MOULTRIE -- An Odom Elementary School fifth grader was hospitalized over the weekend due to contracting shigella from an unknown source.
Shigellosis, a fecal/oral infectious disease, is on the rise in Georgia. Colquitt County has had at least 15 reported cases of the bacterial infection in the past several months, and the boy's case is the worst so far, health officials said.
Thursday night an hour after his mother noticed a fever, he began complaining of severe stomach cramps. He vomited through the night, his mother said.
Friday, he was terribly weak and began passing blood in diarrhea. Bloody diarrhea is an indication of shigella infection.
"To me, every time he went to the restroom, it seemed like there was more and more blood," said Susan Martinez, the boy's mother.

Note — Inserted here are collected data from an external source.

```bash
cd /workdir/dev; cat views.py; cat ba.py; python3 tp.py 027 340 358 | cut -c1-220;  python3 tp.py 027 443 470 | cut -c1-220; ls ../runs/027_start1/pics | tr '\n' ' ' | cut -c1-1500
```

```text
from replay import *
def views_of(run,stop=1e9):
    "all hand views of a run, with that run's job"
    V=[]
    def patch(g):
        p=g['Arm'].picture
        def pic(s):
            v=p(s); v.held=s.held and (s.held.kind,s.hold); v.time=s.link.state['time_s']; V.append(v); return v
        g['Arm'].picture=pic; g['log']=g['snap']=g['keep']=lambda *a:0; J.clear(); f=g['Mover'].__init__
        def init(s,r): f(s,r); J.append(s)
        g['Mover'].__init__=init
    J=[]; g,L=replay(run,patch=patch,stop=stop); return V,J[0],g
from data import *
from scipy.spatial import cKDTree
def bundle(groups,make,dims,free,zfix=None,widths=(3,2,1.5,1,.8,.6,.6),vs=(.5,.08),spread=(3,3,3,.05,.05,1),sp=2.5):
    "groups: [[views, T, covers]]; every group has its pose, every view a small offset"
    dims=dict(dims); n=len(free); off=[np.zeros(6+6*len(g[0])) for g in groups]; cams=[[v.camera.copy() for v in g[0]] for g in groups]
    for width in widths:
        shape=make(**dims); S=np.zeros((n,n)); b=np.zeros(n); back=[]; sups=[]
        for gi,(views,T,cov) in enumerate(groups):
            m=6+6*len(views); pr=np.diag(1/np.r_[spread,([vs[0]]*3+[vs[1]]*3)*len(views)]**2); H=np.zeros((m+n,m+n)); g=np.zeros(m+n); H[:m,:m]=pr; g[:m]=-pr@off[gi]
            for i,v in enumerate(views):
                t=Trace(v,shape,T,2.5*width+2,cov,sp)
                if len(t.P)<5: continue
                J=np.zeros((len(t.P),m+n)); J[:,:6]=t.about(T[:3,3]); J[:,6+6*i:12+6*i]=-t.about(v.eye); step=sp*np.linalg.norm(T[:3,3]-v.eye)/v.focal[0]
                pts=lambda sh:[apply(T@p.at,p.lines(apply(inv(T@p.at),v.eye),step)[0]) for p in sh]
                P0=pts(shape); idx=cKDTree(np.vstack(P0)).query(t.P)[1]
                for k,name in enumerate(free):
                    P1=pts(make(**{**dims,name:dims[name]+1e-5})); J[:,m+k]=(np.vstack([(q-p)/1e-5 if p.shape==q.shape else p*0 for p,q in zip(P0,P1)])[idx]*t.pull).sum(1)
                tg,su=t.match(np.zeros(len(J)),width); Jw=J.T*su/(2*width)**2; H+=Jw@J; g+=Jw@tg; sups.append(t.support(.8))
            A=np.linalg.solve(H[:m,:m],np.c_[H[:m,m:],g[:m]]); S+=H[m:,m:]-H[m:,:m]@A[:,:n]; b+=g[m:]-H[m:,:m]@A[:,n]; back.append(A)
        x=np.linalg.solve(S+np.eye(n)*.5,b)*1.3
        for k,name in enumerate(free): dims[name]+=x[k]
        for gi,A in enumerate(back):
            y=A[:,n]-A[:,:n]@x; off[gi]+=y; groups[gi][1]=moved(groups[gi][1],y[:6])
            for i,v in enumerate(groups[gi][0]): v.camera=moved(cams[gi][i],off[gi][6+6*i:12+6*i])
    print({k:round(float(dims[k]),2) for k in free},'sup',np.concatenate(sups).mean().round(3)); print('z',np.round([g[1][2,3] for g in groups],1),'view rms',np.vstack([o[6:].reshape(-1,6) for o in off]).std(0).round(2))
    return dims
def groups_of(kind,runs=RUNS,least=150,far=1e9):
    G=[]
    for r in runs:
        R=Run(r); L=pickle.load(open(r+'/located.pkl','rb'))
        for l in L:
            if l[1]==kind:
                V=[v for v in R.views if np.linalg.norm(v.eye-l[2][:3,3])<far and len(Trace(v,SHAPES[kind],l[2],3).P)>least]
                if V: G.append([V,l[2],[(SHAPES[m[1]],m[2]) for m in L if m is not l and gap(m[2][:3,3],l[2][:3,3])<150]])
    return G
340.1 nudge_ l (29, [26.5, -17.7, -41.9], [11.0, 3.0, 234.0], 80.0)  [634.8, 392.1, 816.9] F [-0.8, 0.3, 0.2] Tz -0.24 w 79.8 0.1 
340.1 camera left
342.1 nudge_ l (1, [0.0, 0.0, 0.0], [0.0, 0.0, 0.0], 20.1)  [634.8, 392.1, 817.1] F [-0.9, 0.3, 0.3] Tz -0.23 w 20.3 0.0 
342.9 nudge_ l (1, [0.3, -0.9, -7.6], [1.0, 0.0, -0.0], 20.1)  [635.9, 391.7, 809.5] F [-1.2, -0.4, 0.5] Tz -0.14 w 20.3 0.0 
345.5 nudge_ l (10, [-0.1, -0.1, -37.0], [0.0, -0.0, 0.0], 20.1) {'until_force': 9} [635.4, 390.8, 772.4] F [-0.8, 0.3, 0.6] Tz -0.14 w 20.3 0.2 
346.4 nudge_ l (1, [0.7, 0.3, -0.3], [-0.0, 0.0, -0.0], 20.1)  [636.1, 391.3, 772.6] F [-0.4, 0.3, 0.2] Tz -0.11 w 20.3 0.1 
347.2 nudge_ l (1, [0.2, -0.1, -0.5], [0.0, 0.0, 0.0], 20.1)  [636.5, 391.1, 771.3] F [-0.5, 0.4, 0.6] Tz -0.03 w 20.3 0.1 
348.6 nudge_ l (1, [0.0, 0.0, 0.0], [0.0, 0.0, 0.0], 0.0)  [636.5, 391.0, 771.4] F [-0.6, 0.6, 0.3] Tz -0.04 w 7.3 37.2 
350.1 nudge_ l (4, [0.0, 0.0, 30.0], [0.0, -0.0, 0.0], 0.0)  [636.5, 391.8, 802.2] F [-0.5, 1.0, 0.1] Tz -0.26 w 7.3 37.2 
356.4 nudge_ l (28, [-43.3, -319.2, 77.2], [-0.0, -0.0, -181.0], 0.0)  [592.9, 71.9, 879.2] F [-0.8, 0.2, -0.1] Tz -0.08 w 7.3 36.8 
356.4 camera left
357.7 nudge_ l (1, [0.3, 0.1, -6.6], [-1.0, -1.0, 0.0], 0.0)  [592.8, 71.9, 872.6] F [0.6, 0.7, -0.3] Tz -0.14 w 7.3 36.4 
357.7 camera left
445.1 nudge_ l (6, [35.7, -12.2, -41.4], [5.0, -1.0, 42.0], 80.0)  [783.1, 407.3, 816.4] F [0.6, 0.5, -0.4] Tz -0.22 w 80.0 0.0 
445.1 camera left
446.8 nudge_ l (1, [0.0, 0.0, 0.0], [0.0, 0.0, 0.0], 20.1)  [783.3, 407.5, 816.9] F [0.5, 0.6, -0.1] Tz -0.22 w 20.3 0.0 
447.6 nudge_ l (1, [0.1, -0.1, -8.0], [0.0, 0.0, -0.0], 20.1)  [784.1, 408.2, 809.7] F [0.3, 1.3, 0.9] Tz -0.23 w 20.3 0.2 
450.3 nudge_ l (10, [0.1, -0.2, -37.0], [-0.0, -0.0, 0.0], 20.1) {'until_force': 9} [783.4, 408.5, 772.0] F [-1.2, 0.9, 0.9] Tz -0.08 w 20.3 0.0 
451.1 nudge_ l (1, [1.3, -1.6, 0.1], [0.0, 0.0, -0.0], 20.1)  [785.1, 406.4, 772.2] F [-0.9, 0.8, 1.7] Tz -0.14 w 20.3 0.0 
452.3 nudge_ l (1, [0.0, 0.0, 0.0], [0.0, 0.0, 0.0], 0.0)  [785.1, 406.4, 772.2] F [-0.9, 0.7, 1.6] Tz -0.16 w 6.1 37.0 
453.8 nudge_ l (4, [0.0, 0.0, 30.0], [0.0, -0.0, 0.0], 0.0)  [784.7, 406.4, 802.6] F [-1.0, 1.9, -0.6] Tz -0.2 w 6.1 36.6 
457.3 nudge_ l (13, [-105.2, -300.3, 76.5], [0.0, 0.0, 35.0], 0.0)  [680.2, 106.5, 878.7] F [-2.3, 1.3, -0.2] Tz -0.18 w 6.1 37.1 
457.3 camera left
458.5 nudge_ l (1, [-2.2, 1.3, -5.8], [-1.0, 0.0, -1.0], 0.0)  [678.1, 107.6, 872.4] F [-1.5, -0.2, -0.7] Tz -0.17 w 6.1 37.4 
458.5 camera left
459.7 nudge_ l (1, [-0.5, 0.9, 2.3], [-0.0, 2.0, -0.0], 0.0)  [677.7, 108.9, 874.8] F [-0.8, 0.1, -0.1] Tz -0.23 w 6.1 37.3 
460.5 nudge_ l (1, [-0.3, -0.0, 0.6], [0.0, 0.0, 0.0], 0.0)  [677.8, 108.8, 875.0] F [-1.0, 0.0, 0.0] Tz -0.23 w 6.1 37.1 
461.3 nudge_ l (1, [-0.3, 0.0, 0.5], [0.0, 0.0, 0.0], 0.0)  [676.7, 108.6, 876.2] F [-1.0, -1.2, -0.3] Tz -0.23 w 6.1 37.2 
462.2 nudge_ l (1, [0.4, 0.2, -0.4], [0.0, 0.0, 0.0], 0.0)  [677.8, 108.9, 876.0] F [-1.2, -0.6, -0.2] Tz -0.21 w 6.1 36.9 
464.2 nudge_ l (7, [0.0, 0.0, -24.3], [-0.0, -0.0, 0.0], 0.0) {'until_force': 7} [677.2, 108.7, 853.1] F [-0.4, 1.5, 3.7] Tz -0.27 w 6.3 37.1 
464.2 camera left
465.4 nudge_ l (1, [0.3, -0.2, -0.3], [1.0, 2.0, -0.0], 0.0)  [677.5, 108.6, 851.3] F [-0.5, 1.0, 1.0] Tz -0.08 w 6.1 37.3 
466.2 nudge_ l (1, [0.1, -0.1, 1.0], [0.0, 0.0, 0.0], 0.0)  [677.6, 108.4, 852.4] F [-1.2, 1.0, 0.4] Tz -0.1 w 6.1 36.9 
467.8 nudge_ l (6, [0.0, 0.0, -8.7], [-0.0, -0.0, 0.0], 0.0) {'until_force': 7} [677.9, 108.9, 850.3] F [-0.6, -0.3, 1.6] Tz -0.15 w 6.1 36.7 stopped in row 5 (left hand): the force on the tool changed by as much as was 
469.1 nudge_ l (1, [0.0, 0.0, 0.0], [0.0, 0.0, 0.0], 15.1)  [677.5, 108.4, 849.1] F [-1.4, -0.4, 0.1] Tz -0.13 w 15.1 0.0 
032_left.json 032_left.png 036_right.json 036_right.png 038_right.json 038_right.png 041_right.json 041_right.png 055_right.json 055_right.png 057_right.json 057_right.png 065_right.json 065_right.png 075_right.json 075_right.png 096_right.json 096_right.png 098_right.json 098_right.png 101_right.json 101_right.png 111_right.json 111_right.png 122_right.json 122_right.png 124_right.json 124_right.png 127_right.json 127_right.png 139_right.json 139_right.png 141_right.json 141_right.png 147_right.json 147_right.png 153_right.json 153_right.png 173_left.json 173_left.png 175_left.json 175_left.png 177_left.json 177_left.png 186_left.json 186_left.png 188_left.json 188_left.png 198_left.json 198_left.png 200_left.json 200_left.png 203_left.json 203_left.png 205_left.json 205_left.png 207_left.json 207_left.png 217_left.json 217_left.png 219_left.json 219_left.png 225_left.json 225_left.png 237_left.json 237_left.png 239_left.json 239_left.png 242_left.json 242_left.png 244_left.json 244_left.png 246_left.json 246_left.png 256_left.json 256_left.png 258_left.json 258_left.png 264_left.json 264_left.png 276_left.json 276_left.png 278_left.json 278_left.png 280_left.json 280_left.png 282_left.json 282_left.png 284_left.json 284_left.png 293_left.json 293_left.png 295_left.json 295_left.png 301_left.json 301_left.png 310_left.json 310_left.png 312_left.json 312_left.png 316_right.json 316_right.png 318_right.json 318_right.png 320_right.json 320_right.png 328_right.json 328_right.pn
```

The boy went to his family pediatrician in the morning before blood was evident and later was admitted to Colquitt Regional Medical Center. By Saturday afternoon, the worst of the infection had blown over, and by Sunday, he was home.
The rest of her family is fine, she said.
There is a marked increase of shigellosis in Georgia. As of October 2002, 1,729 reported shigella infections were reported compared to about 455 in October 2001, Georgia public health officials said. Outside of Atlanta, the Albany health district has the largest number of infections, according to the most recent public health figures.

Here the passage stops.